L'ONU classe 52 pays ou territoires, comptant au total 50 millions d'habitants, dans la catégorie des Petits Etats insulaires en développement, dont 37 sont membres des Nations unies.

Le ministre des Affaires étrangères des Fidji Ratu Inoke Kubuabola n'a pas manqué de faire valoir la contribution de certains de ces micro-Etats aux opérations de maintien de la paix de l'ONU, sans commune mesure avec leur taille. Les îles Fidji fournissent ainsi 625 Casques bleus, contre 918 pour la France, 289 pour le Royaume-Uni ou 80 pour les Etats-Unis.

"Les problèmes qu'affrontent les petits Etats insulaires en développement sont des défis mondiaux et il en va de notre responsabilité collective", a reconnu le secrétaire général de l'ONU Ban Ki-moon.

Ils "sont en première ligne de la lutte contre le réchauffement climatique", a souligné M. Ban. Il a dit compter sur le Fonds vert pour le climat géré par l'ONU (100 milliards de dollars par an en 2020) et sur "un accord significatif et universel" à la conférence climatique de Paris en décembre.

"Nous ne pouvons pas aller à Paris (..) avec l'idée que certaines îles pourraient être sacrifiées sur l'autel des manoeuvres politiques et d'une croissance effrénée", a averti le ministre des finances des Seychelles Jean-Paul Adam. "Chaque île compte".

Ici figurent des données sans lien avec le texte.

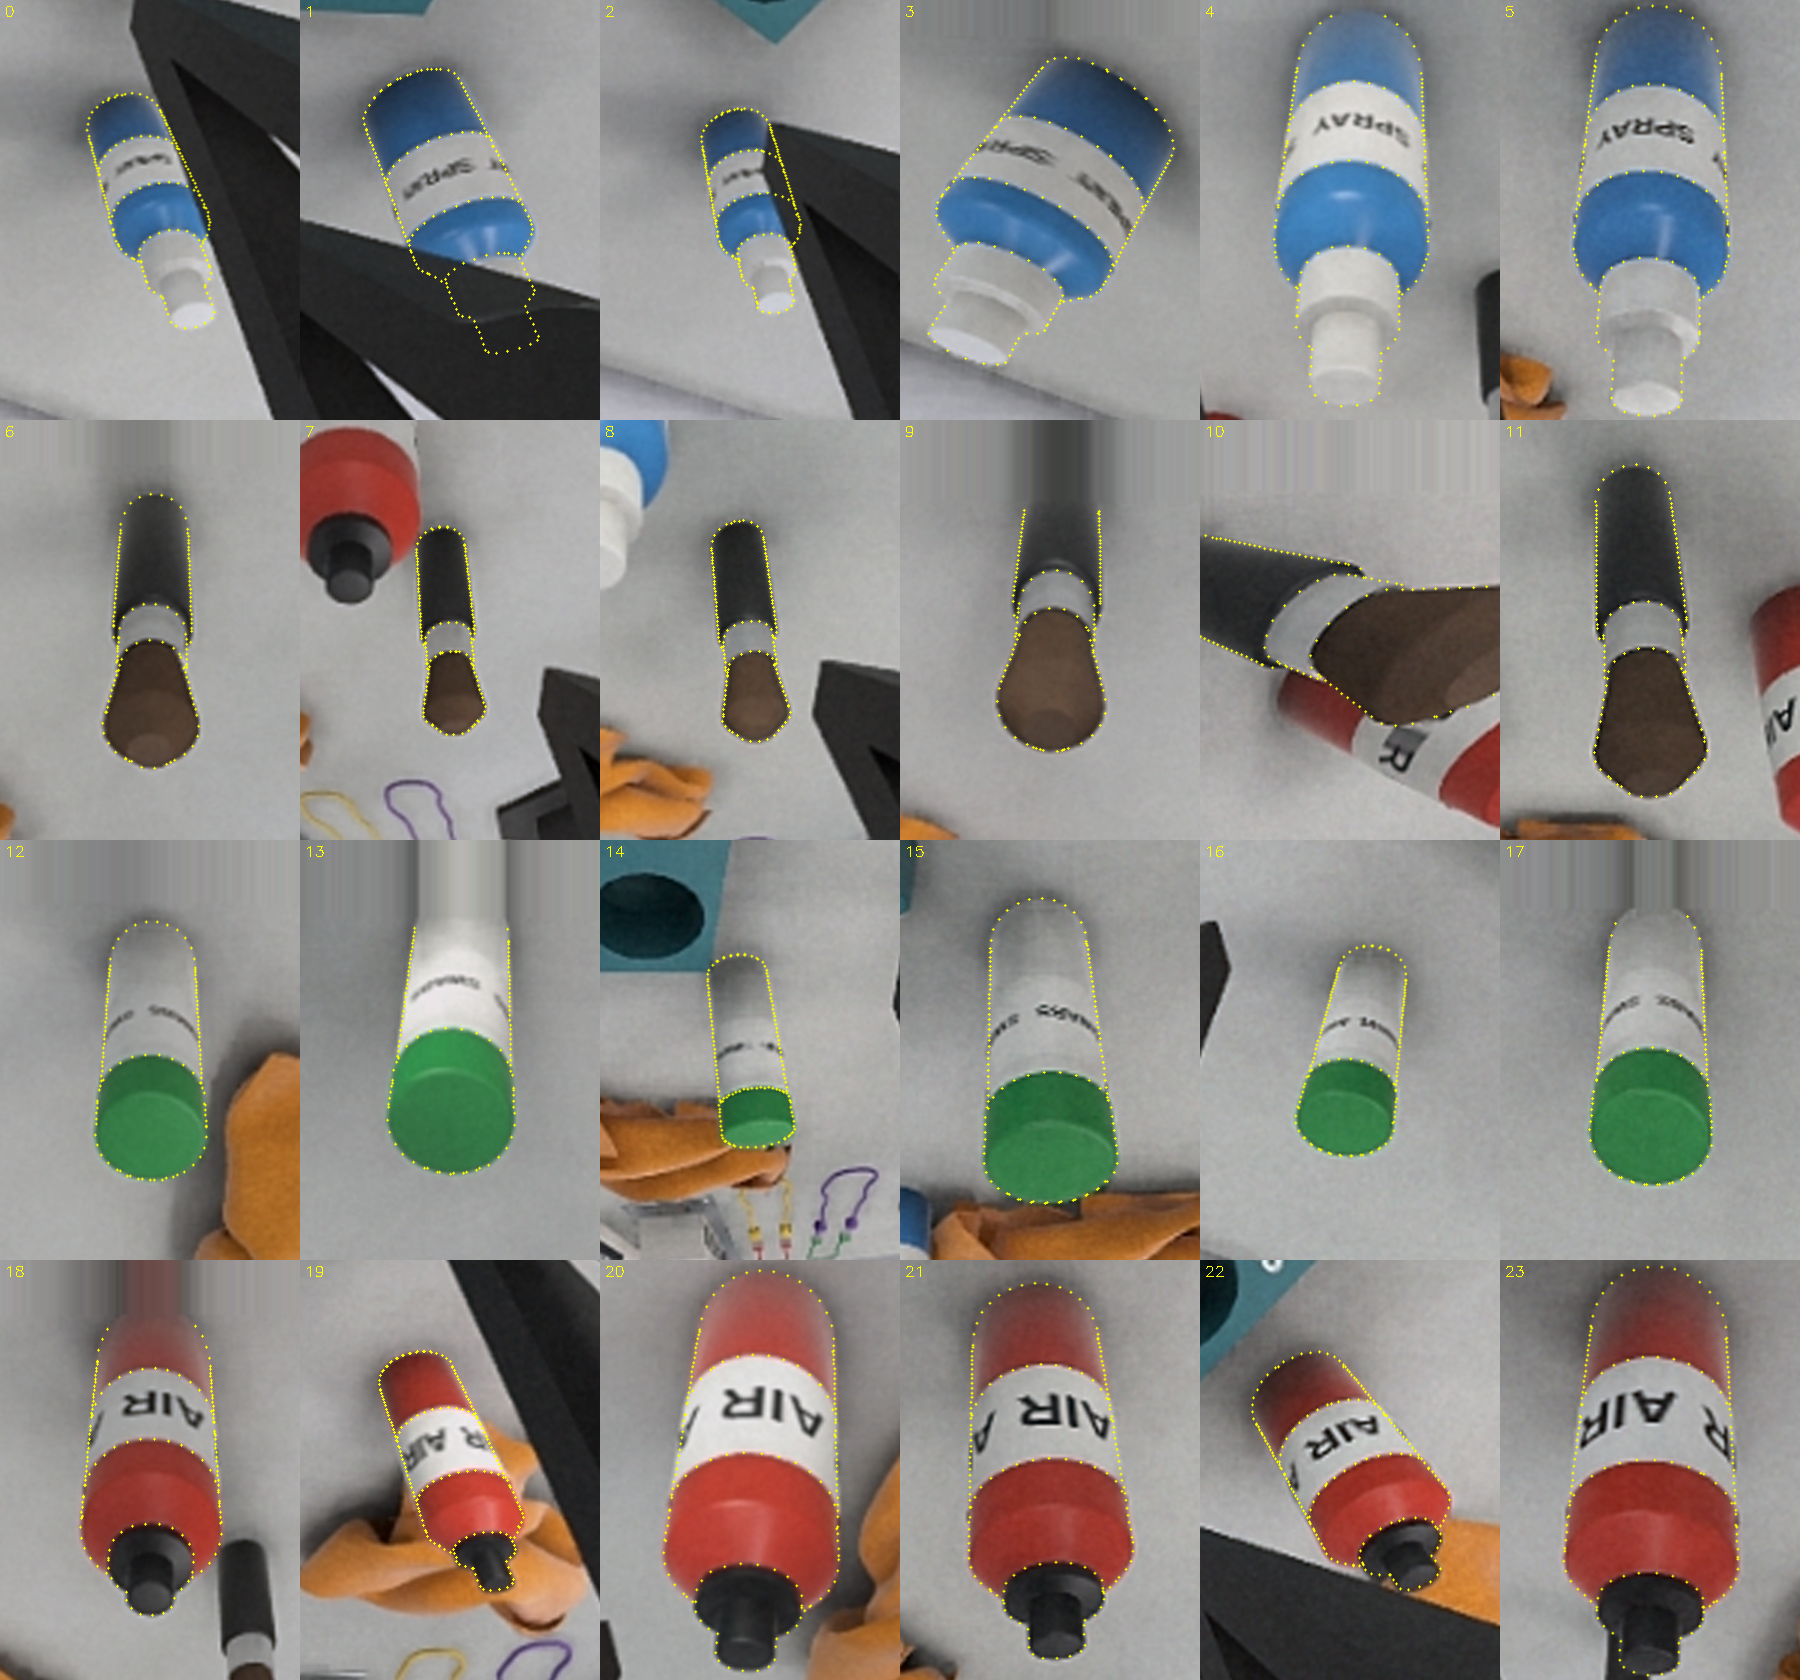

D'autres menaces pèsent sur ces micro-Etats: crime organisé, trafic de drogue, endettement, surpêche, piraterie maritime, terrorisme. "La majeure partie des échanges illégaux dans le monde se fait par mer, qu'il s'agisse du trafic des personnes, de la drogue ou des armes", a expliqué Jean-Paul Adam. "Entourés d'océans, nous sommes les gardiens bleus de la planète mais les espaces océaniques sont bien moins contrôlés que la terre ferme".

Il a affirmé que les Seychelles avaient "brisé le modèle économique" de la piraterie dans l'océan indien en traînant systématiquement en justice les pirates capturés. Mais les islamistes somaliens shebab, a-t-il averti, ont profité du manque de surveillance maritime dans la région.

"Nous sommes venus de loin, à grand frais", a résumé le président des Kiribati, Anote Tong. "A nos peuples qui nous demandent: que peut-on attendre de cette réunion? (..) pouvons-nous répondre: oui, votre existence, vos vies sont importantes ?".

Il a réclamé "une action urgente" pour contrer les effets du changement climatique, avant de saluer le Conseil par une formule traditionnelle de son pays: "Te Mauri, Te Raoi, ao Te Tabomoa" (que la santé, la paix et la prospérité soient avec vous).